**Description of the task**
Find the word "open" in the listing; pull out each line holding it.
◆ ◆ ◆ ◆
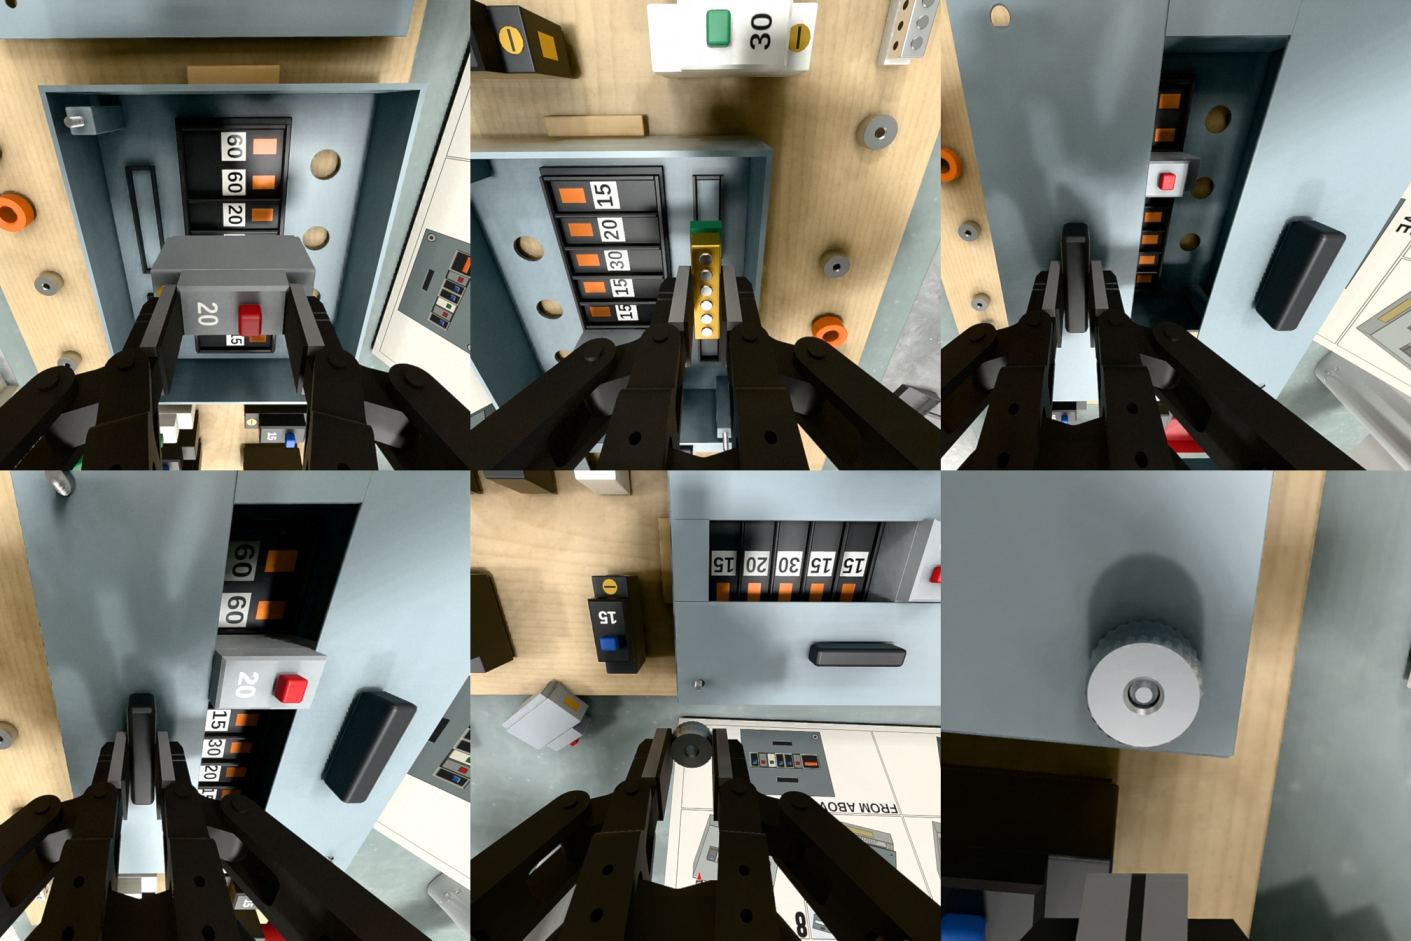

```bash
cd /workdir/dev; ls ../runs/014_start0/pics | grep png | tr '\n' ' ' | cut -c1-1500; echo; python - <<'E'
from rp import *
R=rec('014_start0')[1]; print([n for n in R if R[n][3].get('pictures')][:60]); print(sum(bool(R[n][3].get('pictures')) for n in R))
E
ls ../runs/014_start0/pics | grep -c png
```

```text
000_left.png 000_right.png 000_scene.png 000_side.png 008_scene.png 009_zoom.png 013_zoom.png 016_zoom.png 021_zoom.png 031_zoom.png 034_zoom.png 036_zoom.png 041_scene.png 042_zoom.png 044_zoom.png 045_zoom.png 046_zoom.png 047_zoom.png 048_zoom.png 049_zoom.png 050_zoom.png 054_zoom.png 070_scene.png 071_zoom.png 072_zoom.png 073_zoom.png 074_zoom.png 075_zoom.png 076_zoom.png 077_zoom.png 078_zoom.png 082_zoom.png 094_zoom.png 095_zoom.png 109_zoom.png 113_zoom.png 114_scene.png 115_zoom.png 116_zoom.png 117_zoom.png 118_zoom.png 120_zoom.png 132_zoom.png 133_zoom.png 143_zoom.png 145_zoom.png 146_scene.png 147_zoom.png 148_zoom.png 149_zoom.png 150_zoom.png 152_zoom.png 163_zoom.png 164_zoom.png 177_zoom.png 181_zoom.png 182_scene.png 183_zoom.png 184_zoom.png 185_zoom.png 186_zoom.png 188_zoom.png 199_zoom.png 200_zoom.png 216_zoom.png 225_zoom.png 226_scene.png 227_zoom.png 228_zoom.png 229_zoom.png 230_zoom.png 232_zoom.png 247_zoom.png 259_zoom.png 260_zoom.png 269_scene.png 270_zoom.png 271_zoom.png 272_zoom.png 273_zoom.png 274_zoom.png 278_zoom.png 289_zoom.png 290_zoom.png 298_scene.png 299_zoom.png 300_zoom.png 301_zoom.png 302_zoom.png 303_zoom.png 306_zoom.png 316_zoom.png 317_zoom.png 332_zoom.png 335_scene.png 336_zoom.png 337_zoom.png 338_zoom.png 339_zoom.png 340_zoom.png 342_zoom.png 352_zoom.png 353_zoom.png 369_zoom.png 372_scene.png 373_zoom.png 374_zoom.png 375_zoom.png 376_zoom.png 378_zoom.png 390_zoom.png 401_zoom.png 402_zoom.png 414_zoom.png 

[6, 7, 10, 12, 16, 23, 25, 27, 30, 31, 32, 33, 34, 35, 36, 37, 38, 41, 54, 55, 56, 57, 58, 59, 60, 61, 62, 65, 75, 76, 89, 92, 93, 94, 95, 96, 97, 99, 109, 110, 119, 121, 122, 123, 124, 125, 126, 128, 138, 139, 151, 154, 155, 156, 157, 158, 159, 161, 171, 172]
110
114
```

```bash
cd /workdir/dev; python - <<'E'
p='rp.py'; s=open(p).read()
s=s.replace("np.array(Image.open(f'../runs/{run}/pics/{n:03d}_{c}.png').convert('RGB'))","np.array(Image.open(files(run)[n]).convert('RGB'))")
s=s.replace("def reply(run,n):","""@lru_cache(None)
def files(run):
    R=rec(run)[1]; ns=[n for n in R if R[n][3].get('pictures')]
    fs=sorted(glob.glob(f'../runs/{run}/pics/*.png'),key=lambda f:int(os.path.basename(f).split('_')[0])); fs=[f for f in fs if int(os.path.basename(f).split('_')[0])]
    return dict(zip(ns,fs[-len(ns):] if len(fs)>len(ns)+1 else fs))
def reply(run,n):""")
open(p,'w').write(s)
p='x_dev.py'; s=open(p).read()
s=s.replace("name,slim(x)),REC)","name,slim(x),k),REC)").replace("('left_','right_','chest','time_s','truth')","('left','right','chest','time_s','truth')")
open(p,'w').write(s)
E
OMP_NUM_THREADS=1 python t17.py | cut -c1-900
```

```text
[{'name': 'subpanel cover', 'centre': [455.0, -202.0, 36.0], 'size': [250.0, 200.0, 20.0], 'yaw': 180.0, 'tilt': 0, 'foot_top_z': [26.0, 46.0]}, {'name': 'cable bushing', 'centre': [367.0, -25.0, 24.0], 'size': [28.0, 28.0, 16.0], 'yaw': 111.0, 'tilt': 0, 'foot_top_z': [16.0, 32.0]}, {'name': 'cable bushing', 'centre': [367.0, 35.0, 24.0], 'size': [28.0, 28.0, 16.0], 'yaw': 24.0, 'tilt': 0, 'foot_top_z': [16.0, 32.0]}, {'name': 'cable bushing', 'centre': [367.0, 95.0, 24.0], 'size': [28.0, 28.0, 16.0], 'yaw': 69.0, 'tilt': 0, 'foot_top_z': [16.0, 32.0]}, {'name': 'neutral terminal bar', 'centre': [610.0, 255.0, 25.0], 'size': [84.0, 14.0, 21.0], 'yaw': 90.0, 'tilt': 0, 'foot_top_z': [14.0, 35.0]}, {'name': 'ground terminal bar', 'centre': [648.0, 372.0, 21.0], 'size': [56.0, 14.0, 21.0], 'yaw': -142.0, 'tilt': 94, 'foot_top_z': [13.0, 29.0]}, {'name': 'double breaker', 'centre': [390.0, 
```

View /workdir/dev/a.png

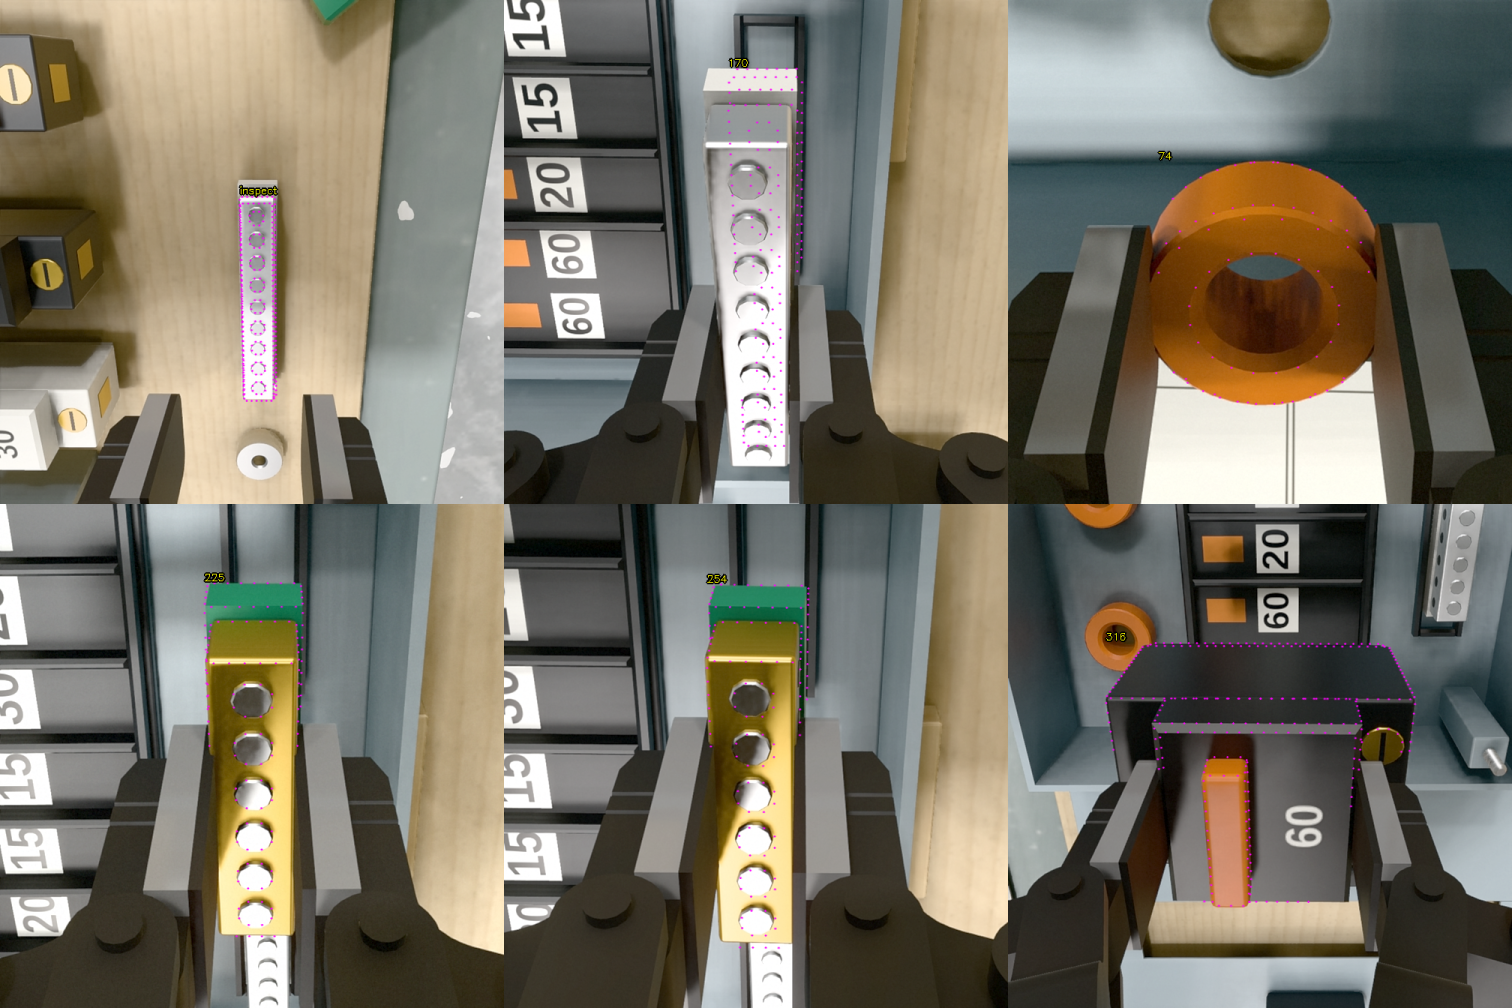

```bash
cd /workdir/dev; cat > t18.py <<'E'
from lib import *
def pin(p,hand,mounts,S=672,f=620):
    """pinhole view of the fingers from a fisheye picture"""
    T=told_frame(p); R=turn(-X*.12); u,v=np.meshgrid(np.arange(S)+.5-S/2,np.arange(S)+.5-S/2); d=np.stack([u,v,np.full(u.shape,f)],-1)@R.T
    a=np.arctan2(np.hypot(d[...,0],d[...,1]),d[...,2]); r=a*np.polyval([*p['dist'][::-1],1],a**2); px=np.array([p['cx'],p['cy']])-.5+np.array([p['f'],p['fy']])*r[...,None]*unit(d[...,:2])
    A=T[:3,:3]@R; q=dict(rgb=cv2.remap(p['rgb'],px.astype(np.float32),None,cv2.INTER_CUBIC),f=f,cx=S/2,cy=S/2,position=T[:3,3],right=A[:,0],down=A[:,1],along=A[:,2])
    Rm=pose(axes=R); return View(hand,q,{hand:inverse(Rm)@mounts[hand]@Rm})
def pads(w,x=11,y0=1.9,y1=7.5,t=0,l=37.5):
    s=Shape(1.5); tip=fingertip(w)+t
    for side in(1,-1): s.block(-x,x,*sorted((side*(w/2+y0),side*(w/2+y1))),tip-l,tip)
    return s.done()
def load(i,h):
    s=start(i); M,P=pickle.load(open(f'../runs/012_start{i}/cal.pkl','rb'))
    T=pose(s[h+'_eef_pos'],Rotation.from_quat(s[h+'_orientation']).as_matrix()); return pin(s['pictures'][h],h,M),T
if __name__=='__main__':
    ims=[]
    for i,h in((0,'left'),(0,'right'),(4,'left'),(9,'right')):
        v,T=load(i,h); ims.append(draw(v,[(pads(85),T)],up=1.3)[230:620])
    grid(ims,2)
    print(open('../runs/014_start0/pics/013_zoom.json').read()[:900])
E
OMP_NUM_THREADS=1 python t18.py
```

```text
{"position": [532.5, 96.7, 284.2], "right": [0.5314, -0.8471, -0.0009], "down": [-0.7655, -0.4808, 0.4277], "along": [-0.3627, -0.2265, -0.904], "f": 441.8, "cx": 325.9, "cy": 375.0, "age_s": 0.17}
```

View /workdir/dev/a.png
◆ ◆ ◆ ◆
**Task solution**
p='rp.py'; s=open(p).read()
s=s.replace("np.array(Image.open(f'../runs/{run}/pics/{n:03d}_{c}.png').convert('RGB'))","np.array(Image.open(files(run)[n]).convert('RGB'))")
open(p,'w').write(s)
p='x_dev.py'; s=open(p).read()
open(p,'w').write(s)
    s=start(i); M,P=pickle.load(open(f'../runs/012_start{i}/cal.pkl','rb'))
    print(open('../runs/014_start0/pics/013_zoom.json').read()[:900])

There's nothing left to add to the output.